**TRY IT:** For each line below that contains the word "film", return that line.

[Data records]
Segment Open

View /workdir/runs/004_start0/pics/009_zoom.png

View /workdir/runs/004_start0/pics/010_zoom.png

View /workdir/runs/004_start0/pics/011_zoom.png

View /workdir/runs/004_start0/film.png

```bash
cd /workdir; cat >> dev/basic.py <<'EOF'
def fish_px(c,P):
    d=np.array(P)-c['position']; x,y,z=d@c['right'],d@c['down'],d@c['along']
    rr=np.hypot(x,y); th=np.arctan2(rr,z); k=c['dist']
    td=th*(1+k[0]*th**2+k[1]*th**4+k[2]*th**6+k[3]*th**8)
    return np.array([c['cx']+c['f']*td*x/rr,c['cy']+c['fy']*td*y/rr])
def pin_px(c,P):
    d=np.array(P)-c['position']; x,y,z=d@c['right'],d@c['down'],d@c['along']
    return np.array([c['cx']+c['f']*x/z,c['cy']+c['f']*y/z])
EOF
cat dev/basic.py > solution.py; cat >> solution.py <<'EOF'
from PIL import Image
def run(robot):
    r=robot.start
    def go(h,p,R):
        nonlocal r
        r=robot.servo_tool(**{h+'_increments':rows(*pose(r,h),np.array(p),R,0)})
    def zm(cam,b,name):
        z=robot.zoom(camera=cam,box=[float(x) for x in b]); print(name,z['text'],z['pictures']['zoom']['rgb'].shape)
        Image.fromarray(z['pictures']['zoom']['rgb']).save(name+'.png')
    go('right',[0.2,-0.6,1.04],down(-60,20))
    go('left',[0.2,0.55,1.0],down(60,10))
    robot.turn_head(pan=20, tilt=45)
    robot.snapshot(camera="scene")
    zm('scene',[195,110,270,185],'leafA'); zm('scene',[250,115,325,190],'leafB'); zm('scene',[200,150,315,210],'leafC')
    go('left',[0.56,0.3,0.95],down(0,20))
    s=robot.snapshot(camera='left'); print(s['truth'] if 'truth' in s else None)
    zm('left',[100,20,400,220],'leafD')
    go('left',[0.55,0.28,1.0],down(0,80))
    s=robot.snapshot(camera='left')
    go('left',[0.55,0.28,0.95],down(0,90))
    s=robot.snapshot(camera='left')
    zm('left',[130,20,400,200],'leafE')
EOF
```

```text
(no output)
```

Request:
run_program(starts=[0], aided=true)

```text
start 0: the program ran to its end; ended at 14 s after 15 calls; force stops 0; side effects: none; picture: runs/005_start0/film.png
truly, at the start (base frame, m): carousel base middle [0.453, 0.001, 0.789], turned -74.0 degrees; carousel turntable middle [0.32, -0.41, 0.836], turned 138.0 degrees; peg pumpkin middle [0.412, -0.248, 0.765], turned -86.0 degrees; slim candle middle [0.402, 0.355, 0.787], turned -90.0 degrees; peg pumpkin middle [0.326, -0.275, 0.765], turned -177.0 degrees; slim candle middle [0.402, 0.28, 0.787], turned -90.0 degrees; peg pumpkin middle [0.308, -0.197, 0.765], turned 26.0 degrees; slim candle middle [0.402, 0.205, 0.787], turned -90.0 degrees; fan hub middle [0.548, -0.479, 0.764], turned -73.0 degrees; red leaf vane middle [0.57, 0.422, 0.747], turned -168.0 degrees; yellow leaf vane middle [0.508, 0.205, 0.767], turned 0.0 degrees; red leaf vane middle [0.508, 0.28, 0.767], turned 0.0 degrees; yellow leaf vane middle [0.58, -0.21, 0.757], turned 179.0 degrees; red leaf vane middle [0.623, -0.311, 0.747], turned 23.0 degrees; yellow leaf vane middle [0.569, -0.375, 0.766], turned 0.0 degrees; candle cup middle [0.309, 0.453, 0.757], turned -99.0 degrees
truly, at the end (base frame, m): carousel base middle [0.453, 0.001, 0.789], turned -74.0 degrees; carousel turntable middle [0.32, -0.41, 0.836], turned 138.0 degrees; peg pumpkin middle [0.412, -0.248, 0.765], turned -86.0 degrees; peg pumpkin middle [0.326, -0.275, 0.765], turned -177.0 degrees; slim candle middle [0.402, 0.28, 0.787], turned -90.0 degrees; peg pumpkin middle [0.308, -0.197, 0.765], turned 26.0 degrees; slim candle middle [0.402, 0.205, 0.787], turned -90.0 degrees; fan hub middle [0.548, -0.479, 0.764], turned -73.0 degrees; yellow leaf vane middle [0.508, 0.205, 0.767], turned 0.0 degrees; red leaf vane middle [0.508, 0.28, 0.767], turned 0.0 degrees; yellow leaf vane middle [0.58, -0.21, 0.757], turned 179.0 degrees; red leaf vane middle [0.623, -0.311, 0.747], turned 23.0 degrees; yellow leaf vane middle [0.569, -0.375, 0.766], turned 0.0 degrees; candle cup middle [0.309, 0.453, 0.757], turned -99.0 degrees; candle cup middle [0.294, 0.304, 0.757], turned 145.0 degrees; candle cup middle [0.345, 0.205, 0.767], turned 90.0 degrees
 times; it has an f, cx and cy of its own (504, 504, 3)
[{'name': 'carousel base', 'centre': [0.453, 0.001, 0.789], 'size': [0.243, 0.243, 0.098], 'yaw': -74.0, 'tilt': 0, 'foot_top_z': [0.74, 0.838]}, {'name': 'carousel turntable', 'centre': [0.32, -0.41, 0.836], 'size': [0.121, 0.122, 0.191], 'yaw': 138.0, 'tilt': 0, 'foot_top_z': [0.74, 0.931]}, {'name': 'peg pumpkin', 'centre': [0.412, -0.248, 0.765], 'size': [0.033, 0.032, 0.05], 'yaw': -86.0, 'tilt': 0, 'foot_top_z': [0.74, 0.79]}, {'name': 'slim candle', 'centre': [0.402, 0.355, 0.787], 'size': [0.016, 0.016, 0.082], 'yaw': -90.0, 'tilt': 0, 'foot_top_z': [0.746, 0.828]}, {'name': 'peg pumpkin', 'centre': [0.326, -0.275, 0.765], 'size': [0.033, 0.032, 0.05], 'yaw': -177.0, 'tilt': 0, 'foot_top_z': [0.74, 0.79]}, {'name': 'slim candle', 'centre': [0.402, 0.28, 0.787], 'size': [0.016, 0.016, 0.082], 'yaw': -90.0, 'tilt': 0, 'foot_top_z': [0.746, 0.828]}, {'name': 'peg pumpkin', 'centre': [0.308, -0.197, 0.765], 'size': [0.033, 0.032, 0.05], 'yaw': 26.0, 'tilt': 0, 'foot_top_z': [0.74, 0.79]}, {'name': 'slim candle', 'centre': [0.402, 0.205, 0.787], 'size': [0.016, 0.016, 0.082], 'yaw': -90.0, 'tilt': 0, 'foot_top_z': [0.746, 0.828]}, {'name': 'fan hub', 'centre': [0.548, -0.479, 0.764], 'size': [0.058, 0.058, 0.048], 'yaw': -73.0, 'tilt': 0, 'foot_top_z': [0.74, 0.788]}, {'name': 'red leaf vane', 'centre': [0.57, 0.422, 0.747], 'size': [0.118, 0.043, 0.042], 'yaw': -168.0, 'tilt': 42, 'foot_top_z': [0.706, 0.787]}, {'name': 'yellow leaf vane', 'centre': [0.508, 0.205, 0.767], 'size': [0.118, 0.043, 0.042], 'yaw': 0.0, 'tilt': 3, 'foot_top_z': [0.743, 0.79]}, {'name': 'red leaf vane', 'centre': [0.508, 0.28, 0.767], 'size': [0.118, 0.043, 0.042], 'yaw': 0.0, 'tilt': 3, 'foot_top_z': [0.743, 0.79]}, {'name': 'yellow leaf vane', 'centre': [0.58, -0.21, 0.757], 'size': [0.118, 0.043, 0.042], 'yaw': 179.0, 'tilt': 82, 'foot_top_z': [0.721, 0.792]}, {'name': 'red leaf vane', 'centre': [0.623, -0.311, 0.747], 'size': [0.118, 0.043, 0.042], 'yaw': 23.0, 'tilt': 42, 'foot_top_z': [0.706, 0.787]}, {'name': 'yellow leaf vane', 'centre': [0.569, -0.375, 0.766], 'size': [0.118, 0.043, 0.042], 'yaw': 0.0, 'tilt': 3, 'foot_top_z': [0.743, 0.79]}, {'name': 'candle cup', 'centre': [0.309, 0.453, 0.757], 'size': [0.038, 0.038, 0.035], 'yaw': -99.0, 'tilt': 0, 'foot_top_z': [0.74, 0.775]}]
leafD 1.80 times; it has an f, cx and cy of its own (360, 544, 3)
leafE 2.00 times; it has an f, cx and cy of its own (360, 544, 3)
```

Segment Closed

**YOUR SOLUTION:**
View /workdir/runs/004_start0/film.png
start 0: the program ran to its end; ended at 14 s after 15 calls; force stops 0; side effects: none; picture: runs/005_start0/film.png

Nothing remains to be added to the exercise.